Publicacao/Comunicacao
Intimação - Decisão
DECISÃO
APELANTE: ESTADO DO PARÁ (PROCURADOR DO ESTADO: JAIR MAROCCO) APELADA: BN COMÉRCIO REPRESENTAÇÃO EIRELI EPP (ADVOGADO: VALDENIR HESKETH JUNIOR – OAB/PA N° 7.964) RELATOR: DES. LUIZ GONZAGA DA COSTA NETO EMENTA: APELAÇÃO CÍVEL EM EMBARGOS À EXECUÇÃO. ALEGAÇÃO DE NULIDADE DE NOTIFICAÇÃO DA PESSOA JURÍDICA EM PROCEDIMENTO ADMINISTRATIVO. NÃO OCORRÊNCIA. TEORIA DA APARÊNCIA. NOTIFICAÇÃO ENTREGUE COM O CORRETO ENDEREÇAMENTO FISCAL DA EMPRESA E COM AVISO DE RECEBIMENTO (AR).
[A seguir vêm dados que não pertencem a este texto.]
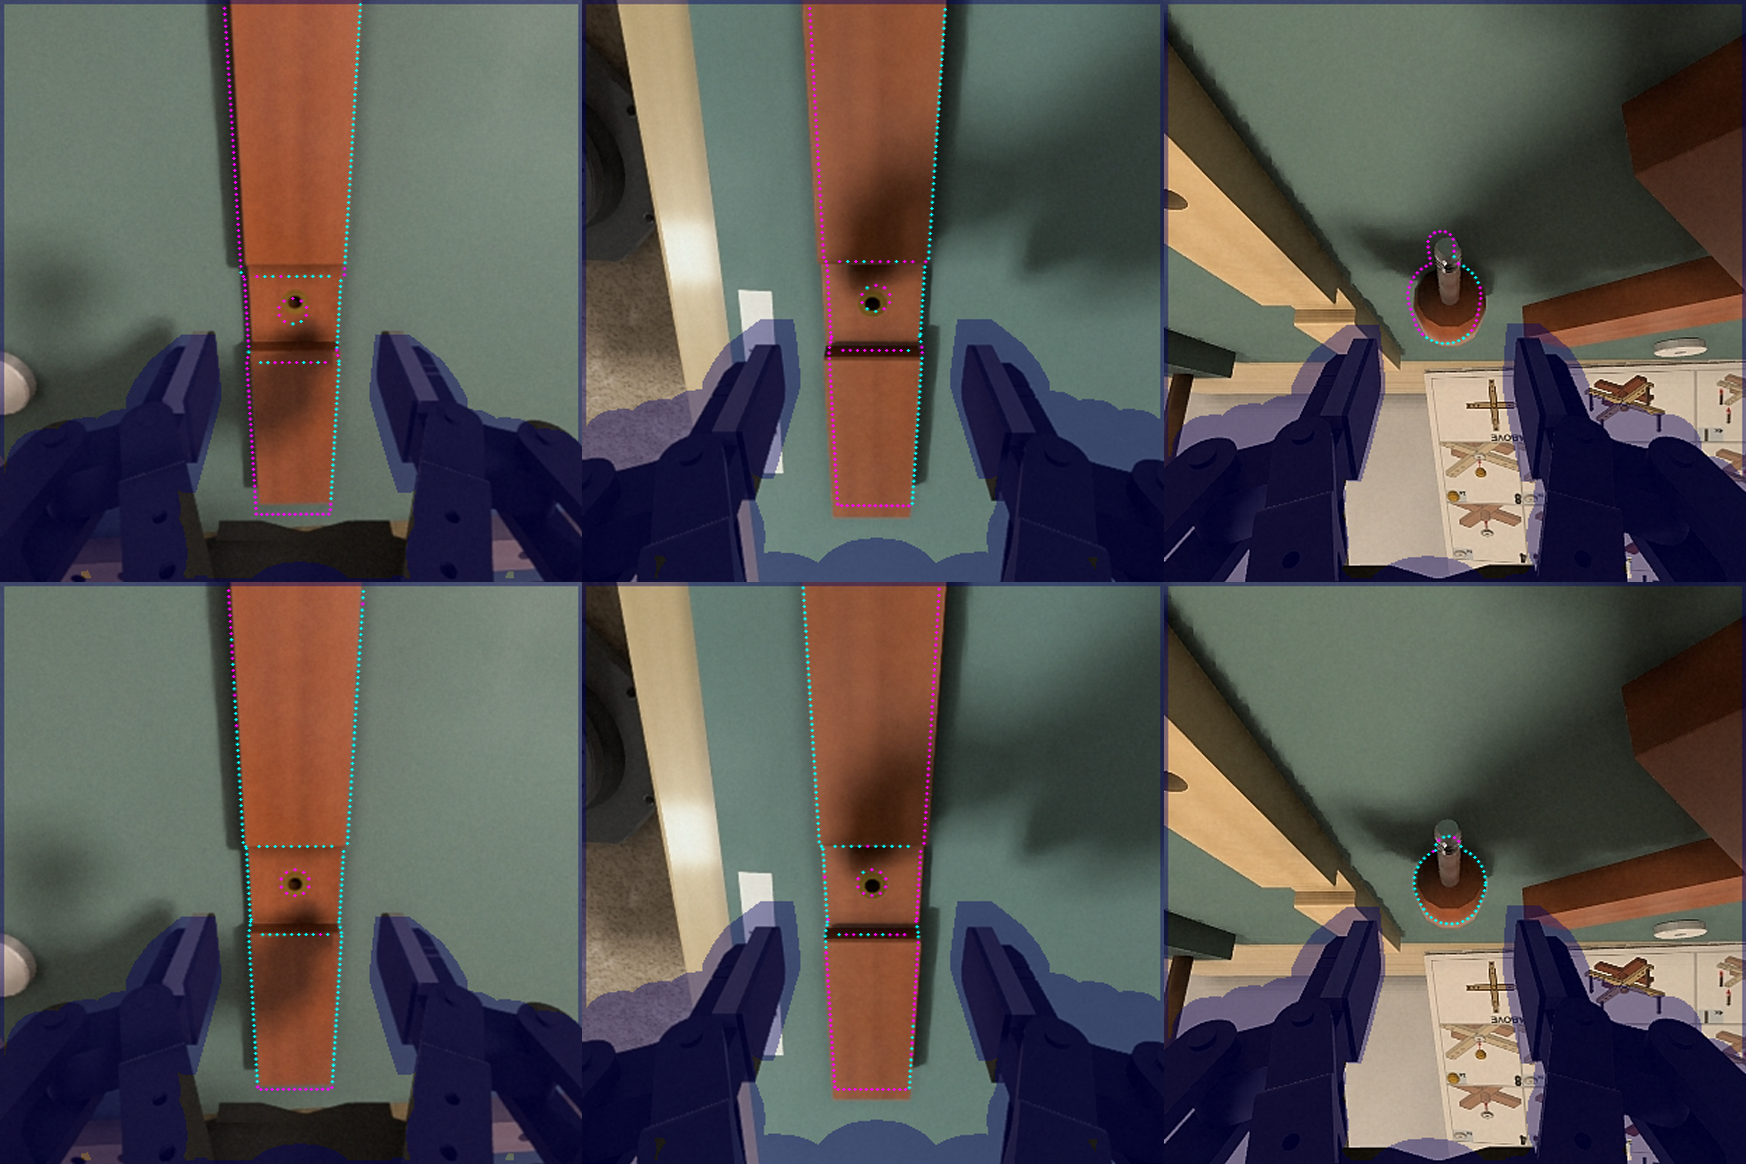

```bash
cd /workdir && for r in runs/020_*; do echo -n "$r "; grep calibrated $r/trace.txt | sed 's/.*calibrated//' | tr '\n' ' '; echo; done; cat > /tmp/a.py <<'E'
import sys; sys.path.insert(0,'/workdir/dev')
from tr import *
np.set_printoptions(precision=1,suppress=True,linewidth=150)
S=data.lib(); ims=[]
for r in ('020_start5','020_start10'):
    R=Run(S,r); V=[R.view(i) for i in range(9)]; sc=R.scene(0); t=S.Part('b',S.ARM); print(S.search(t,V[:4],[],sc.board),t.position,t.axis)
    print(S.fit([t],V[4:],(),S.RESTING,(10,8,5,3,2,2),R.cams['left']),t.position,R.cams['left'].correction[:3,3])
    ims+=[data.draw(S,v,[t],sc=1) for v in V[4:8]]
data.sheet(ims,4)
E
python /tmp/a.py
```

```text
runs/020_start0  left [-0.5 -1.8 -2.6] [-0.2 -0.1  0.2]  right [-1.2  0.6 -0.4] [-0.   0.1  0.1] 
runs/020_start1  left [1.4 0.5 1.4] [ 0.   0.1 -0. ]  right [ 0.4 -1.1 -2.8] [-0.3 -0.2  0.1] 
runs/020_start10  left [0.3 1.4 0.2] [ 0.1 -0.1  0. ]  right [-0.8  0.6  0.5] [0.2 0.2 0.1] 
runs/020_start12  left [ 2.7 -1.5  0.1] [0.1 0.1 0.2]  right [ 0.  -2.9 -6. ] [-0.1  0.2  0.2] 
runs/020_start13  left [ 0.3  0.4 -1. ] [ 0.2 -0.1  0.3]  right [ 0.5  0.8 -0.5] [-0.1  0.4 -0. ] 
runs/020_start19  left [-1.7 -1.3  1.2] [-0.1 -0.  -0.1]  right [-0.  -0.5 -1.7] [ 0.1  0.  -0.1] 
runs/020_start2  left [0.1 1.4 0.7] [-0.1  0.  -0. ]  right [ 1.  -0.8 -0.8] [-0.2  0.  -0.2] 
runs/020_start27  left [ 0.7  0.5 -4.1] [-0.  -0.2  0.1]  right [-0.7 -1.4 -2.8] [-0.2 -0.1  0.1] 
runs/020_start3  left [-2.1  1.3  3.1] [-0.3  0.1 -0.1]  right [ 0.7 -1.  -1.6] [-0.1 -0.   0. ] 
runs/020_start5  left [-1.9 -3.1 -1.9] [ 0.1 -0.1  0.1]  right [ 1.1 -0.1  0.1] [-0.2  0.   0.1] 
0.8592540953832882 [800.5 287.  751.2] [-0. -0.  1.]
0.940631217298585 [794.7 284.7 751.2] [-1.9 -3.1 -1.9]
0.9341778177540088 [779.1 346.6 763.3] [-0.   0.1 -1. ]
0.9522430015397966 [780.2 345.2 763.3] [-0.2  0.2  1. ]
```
JURISPRUDÊNCIA DO SUPERIOR TRIBUNAL DE JUSTIÇA E DESTA CORTE. RECURO CONHECIDO E PROVIDO. 1. A jurisprudência do C. STJ é sedimentada no sentido de que “Aplica-se a teoria da aparência para reconhecer a validade da citação via postal com aviso de recebimento (AR), efetivada no endereço da pessoa jurídica e recebida por pessoa que, ainda que sem poder expresso para tanto, a assina sem fazer nenhuma objeção imediata” (STJ - AgInt no AREsp: 1348261). 2. No caso, consta AR com endereçamento correto da empresa embargante, sendo recebido e assinado por pessoa devidamente identificada, que não realizou qualquer objeção ao recebimento, não havendo como reconhecer a alegada nulidade por suposta ausência de notificação da executada no processo administrativo que originou a dívida ativa. Precedente desta Corte. 3. Recurso conhecido e provido. DECISÃO MONOCRÁTICA
PROCESSO Nº 0000481-29.2012.8.14.0049 ÓRGÃO JULGADOR: 2ª TURMA DE DIREITO PÚBLICO RECURSO: APELAÇÃO CÍVEL EM EMBARGOS À EXECUÇÃO COMARCA: SANTA IZABEL (1ª VARA CÍVEL)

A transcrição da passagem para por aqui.